In 2003 Hildebrandt decided to leave the show due to his advanced age. The show was taken over by Bruno Jonas, who had been co-host since 2000, Mathias Richling, and Georg Schramm. It was now produced by Bayerischer Rundfunk in collaboration with RBB, and filmed alternately in Berlin and Munich.

In 2006, Georg Schramm left the show due to differences in opinion with respect to the format of the show. He was replaced by Richard Rogler who himself left the show again in 2008. By the end of 2008, Bruno Jonas, who had been a regular on the show since 1985, left the show, with Richling remaining as the sole host.

===End of the show===
In 2008, Hildebrandt, who had been holding the rights to the name Scheibenwischer since 1980, forbade the further use of the name for the show because Richling wanted to change the nature of the program to feature more stand-up comedy guests. The show was terminated in February 2008 and was replaced by Satire Gipfel (satire summit) with Richling again as host.

==Political scandals==
In 1982, the sketch Rhein-Main-Donau-Kanal was broadcast, addressing the corruption charges against members of the governing Christian Social Union of Bavaria who were involved with companies building the Rhine–Main–Danube Canal (the canal was a favorite project of the Bavarian government). The broadcast led to several complaints by the involved members with SFB, but ultimately only served to make the show more popular.

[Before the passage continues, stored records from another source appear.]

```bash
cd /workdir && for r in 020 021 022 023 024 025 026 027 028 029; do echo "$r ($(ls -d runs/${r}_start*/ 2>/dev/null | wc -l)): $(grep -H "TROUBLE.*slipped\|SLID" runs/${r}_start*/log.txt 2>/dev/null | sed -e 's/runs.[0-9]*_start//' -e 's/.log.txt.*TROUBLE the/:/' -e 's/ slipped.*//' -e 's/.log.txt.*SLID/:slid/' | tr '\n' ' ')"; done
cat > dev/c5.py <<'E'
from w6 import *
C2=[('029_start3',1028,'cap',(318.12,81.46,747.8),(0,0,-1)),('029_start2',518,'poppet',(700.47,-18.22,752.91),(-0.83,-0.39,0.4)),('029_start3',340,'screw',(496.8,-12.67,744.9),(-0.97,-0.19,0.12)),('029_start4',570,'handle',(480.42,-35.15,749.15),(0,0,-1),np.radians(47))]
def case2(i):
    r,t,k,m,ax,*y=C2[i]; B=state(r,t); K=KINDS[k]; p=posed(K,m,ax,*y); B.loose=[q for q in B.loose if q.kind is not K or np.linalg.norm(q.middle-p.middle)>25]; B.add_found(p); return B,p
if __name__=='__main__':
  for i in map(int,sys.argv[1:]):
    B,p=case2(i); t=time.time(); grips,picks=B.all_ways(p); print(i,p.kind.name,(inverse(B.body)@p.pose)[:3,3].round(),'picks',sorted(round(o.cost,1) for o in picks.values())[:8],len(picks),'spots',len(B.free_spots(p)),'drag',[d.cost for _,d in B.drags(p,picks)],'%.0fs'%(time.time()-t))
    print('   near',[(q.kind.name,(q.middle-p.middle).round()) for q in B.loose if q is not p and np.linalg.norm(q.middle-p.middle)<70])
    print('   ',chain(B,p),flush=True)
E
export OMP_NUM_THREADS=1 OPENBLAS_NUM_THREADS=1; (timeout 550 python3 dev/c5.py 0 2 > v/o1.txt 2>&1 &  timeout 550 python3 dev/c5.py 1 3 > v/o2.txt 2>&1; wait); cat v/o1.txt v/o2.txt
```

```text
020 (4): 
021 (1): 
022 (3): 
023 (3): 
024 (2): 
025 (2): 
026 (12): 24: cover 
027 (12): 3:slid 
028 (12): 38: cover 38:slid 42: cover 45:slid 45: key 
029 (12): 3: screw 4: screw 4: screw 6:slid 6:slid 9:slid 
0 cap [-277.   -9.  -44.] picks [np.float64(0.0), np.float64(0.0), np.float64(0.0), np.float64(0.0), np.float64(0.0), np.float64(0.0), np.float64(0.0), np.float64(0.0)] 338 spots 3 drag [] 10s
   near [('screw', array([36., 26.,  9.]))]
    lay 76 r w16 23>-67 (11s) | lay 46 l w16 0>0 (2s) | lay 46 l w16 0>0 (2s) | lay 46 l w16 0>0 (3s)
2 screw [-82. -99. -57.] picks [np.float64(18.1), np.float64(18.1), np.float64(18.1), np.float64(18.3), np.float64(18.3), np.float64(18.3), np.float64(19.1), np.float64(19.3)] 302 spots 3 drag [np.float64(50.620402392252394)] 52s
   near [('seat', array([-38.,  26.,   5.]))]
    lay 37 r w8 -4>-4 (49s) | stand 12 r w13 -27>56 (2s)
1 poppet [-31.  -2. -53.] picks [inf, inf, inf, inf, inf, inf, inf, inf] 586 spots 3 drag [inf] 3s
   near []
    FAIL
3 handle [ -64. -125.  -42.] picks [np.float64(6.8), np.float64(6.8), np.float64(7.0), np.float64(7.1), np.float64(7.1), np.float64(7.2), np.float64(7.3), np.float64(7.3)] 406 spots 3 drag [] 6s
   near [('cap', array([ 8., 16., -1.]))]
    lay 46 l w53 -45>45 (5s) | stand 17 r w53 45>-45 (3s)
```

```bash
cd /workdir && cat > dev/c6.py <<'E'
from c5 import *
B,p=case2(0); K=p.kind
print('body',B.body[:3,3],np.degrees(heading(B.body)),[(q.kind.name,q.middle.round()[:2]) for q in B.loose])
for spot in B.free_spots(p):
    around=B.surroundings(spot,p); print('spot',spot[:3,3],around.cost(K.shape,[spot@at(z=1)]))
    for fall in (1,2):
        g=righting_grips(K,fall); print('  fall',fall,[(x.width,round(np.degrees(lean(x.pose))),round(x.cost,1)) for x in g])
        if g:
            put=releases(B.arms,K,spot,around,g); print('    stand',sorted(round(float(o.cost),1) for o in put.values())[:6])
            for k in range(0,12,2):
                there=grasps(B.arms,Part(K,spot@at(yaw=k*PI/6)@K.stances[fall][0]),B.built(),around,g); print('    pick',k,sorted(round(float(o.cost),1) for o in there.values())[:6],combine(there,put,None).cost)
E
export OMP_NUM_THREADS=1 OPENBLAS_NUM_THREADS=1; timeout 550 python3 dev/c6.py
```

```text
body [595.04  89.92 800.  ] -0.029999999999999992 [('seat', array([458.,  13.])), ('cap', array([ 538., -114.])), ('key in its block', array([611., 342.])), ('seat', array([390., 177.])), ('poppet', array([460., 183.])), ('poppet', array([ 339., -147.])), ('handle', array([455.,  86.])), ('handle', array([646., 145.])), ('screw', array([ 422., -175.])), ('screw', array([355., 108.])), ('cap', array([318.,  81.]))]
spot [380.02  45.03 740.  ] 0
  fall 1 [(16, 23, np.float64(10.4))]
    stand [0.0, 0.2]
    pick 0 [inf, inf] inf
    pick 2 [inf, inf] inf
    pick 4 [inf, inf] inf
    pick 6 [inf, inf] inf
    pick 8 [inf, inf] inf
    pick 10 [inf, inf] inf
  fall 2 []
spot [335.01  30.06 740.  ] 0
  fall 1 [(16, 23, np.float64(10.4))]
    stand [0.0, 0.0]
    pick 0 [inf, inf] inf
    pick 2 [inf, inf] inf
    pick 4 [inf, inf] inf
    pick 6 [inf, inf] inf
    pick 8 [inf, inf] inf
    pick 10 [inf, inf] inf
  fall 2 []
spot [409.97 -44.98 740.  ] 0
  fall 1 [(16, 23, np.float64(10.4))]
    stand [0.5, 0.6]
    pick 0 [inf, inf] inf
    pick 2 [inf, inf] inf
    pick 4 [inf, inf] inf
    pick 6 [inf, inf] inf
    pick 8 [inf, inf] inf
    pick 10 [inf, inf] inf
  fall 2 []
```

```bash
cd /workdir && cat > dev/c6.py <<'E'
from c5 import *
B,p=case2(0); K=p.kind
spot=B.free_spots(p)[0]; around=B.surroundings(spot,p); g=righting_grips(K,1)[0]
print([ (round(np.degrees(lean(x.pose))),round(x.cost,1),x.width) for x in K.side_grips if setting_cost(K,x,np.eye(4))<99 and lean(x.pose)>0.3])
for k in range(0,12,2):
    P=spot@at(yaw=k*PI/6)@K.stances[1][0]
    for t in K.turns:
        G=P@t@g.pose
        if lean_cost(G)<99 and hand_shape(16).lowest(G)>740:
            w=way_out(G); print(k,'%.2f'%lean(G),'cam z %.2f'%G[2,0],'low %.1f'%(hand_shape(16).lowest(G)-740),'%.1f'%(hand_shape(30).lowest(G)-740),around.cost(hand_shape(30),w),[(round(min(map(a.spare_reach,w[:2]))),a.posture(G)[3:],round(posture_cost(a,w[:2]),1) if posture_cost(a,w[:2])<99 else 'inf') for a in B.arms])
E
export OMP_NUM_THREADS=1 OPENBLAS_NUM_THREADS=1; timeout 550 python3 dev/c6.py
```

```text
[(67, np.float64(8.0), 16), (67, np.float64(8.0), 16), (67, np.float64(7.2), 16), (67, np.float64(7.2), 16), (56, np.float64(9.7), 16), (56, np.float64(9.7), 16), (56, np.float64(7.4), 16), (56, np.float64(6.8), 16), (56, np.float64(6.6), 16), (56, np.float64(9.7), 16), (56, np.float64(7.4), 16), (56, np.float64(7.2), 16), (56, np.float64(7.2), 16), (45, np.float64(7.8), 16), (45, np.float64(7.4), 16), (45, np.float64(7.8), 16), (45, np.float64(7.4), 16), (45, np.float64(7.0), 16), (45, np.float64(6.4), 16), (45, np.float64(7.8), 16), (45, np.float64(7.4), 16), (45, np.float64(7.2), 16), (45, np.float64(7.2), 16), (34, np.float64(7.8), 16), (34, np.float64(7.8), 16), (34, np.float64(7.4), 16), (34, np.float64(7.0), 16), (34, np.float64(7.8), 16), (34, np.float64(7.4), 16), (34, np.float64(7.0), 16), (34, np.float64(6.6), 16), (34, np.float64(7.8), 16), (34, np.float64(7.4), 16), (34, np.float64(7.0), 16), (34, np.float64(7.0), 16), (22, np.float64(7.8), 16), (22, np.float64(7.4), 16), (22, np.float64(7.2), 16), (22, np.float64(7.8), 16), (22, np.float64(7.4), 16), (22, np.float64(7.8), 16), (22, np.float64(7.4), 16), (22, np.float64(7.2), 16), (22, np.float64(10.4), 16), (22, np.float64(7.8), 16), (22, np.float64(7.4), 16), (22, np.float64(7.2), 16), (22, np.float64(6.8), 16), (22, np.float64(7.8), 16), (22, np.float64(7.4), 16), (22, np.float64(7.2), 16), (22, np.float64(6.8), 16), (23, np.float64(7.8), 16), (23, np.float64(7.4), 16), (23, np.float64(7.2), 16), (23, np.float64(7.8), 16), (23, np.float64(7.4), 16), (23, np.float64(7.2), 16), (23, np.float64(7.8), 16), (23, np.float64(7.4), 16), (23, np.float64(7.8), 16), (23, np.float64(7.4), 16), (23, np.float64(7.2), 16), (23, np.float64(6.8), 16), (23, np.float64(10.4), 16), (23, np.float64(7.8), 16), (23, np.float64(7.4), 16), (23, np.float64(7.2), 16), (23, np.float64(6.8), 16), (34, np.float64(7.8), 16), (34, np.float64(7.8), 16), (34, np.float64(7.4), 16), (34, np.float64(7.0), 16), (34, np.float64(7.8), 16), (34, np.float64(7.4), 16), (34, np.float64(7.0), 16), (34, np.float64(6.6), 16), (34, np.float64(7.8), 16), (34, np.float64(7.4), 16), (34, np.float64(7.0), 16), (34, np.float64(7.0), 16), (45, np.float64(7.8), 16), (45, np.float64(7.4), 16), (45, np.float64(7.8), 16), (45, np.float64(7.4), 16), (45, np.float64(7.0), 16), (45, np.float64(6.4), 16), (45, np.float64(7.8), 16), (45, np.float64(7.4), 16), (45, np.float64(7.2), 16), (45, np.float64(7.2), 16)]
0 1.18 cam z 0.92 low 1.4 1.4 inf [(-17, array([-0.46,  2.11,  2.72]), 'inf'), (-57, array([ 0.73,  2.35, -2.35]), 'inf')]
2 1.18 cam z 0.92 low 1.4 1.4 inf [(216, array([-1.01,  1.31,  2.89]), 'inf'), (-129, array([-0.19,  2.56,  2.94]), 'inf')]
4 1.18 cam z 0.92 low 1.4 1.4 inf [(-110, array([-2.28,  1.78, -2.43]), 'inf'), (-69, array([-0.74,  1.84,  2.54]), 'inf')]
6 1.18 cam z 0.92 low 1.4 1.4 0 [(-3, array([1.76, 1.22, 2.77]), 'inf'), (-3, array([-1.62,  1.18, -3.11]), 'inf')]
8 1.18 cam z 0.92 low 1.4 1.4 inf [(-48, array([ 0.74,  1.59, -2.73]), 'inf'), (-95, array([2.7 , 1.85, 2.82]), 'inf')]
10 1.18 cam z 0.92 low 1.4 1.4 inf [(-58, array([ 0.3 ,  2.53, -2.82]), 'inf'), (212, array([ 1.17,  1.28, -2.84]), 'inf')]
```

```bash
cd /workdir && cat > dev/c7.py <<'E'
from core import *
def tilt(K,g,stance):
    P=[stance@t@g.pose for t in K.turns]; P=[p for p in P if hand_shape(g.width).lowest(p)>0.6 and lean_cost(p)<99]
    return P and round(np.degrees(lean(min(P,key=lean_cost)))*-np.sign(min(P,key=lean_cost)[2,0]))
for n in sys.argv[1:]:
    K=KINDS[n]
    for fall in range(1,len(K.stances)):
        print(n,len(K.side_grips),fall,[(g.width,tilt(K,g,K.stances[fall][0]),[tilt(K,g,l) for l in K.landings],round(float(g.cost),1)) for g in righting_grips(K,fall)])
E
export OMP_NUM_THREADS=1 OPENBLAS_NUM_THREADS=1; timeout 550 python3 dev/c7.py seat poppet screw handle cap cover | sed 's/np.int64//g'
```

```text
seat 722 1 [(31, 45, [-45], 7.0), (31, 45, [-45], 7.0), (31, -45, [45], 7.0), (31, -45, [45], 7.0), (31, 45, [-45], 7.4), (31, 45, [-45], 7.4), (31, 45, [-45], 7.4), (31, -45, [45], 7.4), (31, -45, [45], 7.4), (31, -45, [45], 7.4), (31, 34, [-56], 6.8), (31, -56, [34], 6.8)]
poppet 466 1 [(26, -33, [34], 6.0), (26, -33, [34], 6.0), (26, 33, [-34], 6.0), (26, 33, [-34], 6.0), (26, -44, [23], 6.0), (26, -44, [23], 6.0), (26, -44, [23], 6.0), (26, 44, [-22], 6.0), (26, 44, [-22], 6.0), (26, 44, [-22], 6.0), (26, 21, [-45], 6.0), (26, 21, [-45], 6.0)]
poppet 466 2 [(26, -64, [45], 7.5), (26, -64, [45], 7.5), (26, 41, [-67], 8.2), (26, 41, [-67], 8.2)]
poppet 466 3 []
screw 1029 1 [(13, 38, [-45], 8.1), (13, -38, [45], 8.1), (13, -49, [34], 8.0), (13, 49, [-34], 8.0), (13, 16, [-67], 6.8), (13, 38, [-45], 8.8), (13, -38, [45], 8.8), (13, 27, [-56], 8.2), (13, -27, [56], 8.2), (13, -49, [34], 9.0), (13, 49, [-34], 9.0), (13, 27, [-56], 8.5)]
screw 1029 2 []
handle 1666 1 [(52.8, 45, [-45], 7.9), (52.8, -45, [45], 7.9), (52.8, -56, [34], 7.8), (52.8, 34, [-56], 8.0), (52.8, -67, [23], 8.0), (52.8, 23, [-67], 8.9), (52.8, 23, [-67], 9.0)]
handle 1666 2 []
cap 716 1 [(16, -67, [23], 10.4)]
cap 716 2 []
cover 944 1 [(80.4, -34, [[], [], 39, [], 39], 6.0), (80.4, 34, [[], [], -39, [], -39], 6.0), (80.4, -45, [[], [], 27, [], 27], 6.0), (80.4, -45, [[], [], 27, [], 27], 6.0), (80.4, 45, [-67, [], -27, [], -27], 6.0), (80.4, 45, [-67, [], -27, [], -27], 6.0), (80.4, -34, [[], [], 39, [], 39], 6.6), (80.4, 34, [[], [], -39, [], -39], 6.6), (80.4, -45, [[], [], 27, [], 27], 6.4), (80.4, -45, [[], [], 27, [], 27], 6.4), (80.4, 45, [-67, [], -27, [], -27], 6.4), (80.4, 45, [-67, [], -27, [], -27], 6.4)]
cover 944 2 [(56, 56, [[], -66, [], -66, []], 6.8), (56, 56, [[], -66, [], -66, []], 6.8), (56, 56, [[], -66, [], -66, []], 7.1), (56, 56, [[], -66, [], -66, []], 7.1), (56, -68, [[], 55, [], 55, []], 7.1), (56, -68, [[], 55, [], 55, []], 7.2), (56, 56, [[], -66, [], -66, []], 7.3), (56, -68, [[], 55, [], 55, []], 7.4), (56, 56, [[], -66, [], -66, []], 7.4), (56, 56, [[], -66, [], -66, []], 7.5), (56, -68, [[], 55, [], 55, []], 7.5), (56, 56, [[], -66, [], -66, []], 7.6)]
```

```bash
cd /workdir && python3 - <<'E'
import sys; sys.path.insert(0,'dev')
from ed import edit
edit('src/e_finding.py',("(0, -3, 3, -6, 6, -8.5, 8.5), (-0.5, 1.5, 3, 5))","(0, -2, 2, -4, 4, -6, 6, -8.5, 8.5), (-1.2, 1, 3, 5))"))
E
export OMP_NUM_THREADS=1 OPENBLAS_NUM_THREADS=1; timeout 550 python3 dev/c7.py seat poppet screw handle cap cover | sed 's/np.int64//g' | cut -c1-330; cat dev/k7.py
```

On 22 May 1986, Bayerischer Rundfunk (BR), being the relaying network for the ARD in Bavaria and at that time still closely linked to the Christian Social Union of Bavaria, cut broadcasting the show across the whole ARD. Helmut Oeller, the program director for BR, justified the move saying that the sketch Der Verstrahlte Großvater (The Radioactive Grandfather), performed in response to the Chernobyl disaster, contained "non-community-friendly elements".

The sketch, written by Werner Koczwara, starred Lisa Fitz at the phone calling the Commission for Radiation Protection and asking whether her 91-year-old grandfather "who had inadvertently been left out on the veranda in the rain and had died soon after, could be buried normally" or if he should be handled as "hazardous waste"; and if the priest must hold his sermon in a radiation protection suit.

Oeller's request to have the sketch removed from the show was unsuccessful. The failure to broadcast the program in Bavaria led to harsh criticism and claims of censorship against BR. The controversy triggered people to bring copies of the sketch into Bavaria for private screenings as well as artists refusing to work with BR again, and caused the Munich Abendzeitung to publish excerpts of the script.